2nd, 5th & 7th Prime Minister of Solomon Islands
- In office 7 November 1994 – 27 August 1997
- Monarch: Elizabeth II
- Governor-General: Sir Moses Pitakaka
- Preceded by: Francis Billy Hilly
- Succeeded by: Bartholomew Ulufa'alu
- In office 28 March 1989 – 18 June 1993
- Monarch: Elizabeth II
- Governor-General: Sir George Lepping
- Preceded by: Ezekiel Alebua
- Succeeded by: Francis Billy Hilly
- In office 30 August 1981 – 19 November 1984
- Monarch: Elizabeth II
- Governor-General: Sir Baddeley Devesi
- Preceded by: Peter Kenilorea
- Succeeded by: Peter Kenilorea

Leader of the Opposition
- In office 1998 – 11 January 2000
- Preceded by: Edward Huni'ehu
- Succeeded by: Manasseh Sogavare
- In office 1993–1994
- Preceded by: Joses Tuhanuku
- Succeeded by: Baddeley Devesi
- In office 1984–1988
- Preceded by: Peter Kenilorea
- Succeeded by: Andrew Nori
- In office 1980–1981
- Preceded by: Bartholomew Ulufa'alu
- Succeeded by: Peter Kenilorea

Chief Minister of the British Solomon Islands
- In office 1974–1976
- Monarch: Elizabeth II
- Governor: Sir Donald Luddington

Personal details
- Born: 23 January 1943 Rumahui, Makira, British Solomon Islands
- Died: 11 January 2000 (aged 56) Honiara, Solomon Islands
- Party: People's Progressive Party (1973–1979/80) People's Alliance Party (1979/80–1992/3) Group for National Unity and Reconciliation (1993–1994) Solomon Islands National Unity, Reconciliation and Progressive Party (1994–1997)

= Solomon Mamaloni =

Prime Minister of the Solomon Islands (1943–2000)

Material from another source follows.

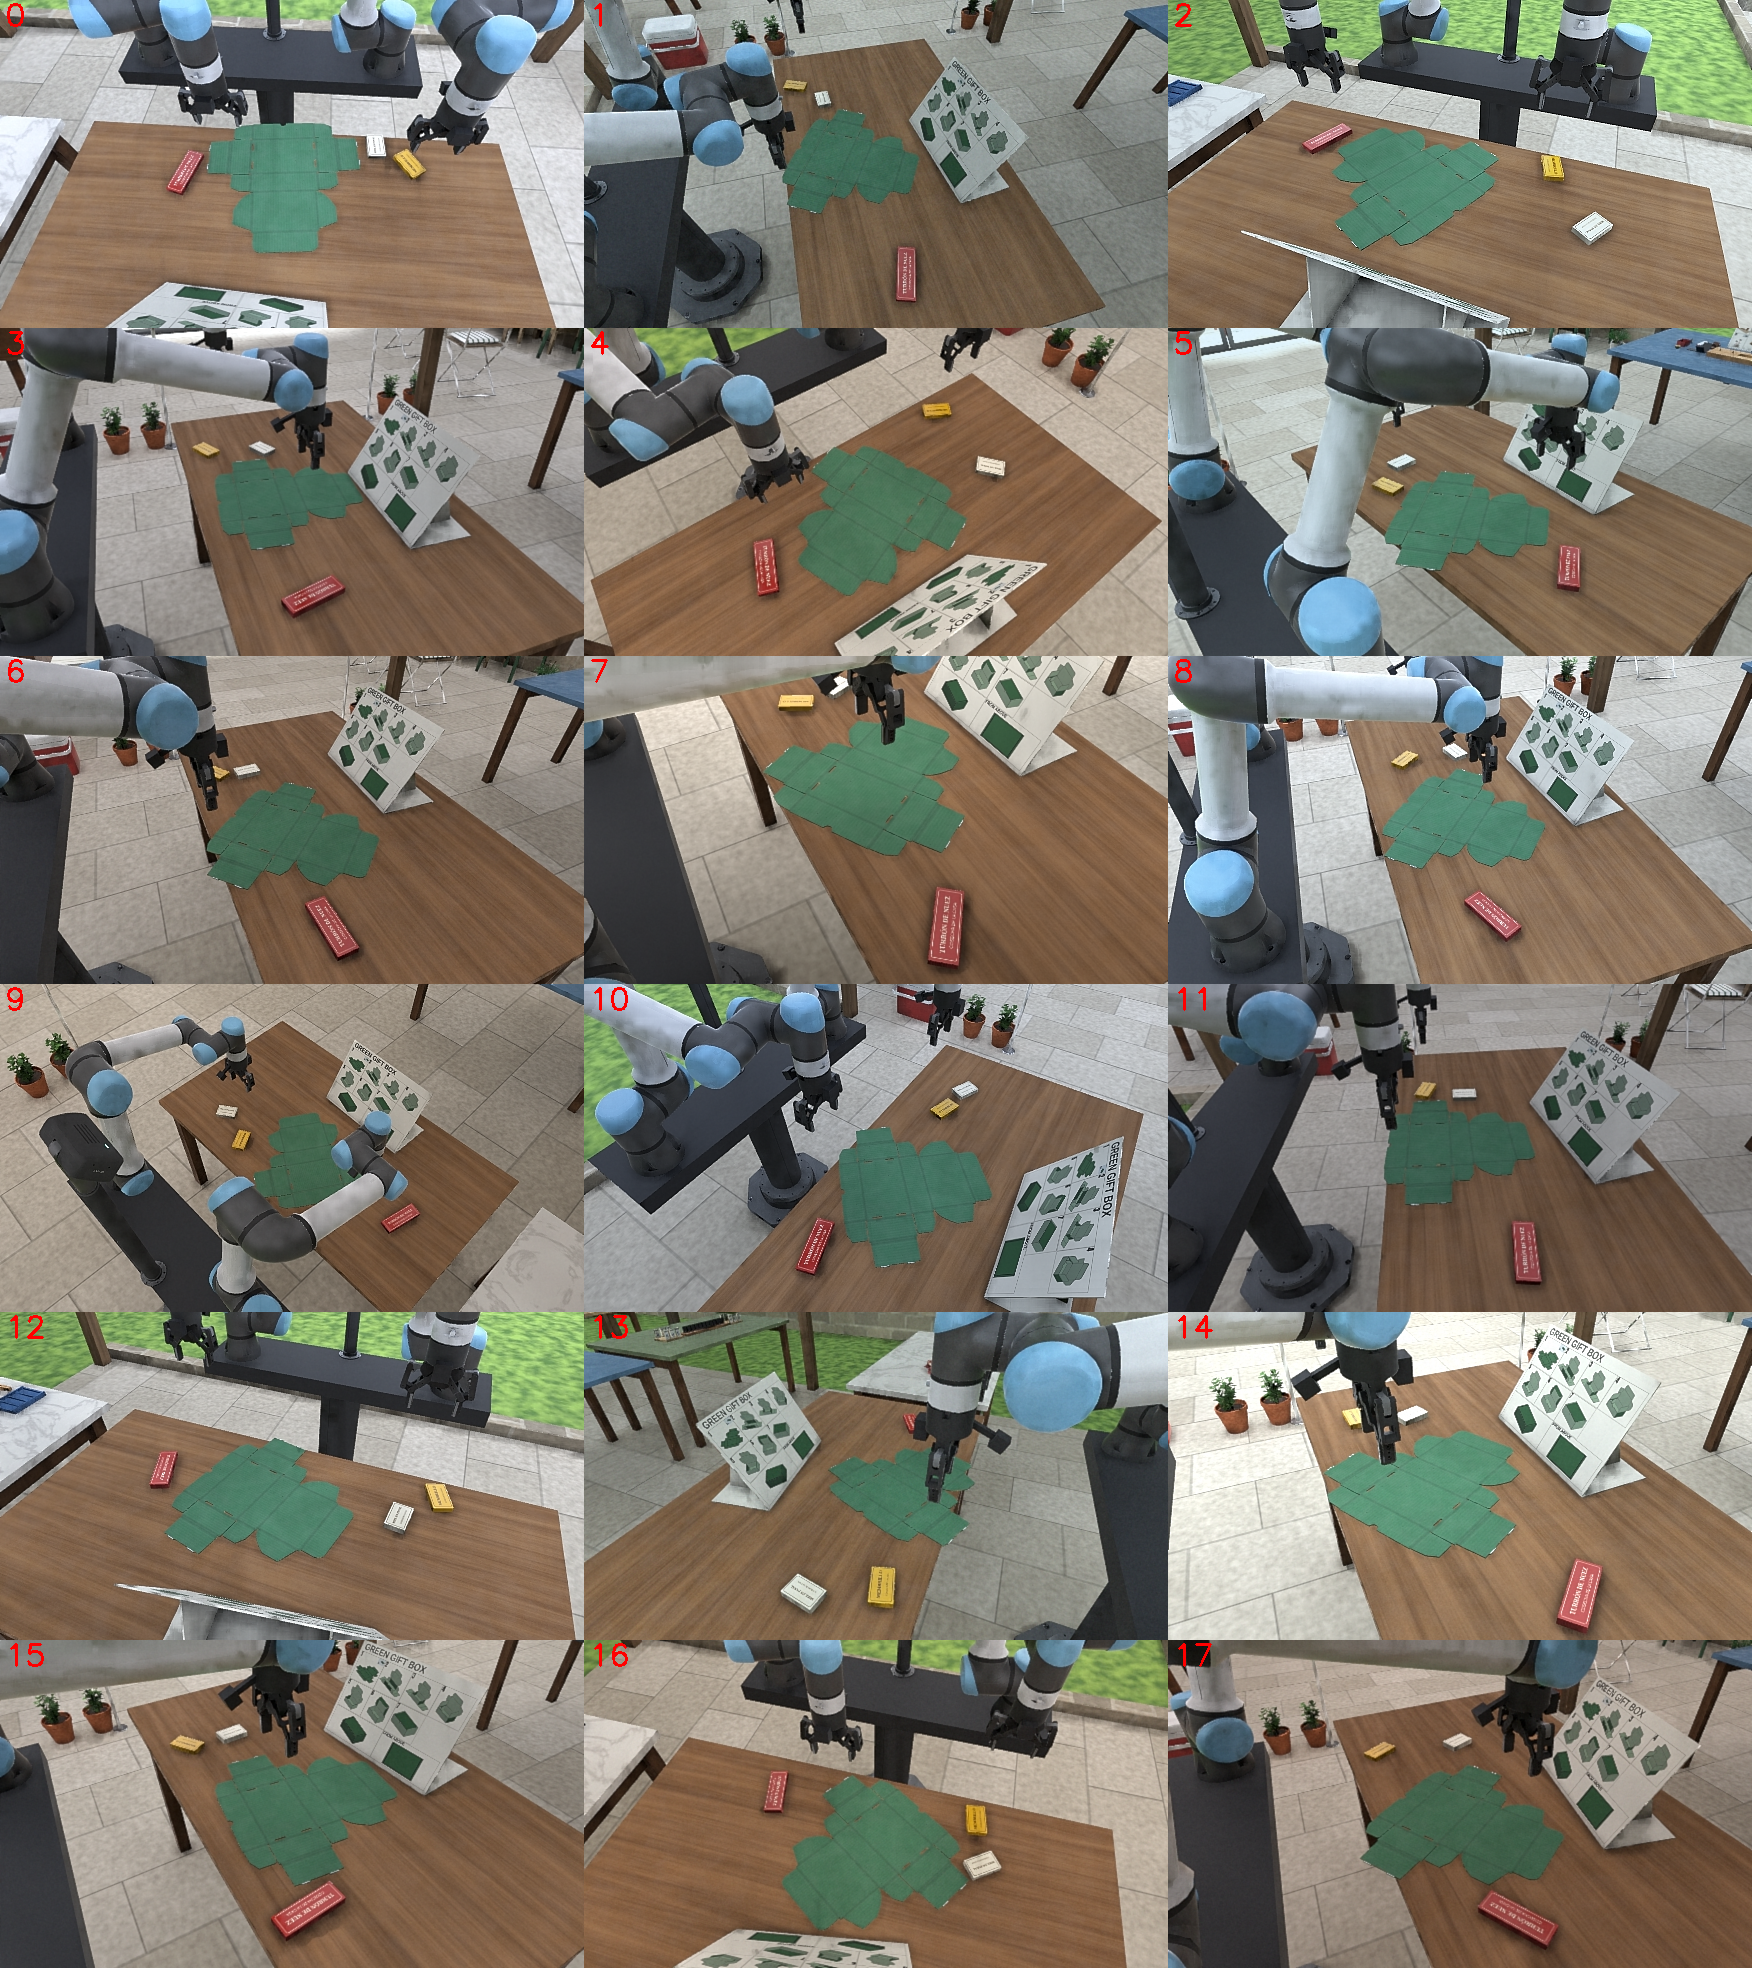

Solomon Sunaone Mamaloni (23 January 1943 – 11 January 2000) was a Solomon Islands politician. He was the first chief minister of the islands, and later served as the prime minister for three spells in the 1980s and 1990s.

==Biography==
Mamaloni was born in 1943 in Rumahui, Arosi, in West Makira. He was educated at Pawa School and King George VI Secondary School before attending Te Aute College in New Zealand. He joined the civil service in 1966, initially working as an executive officer for the Legislative Council, before becoming a clerk.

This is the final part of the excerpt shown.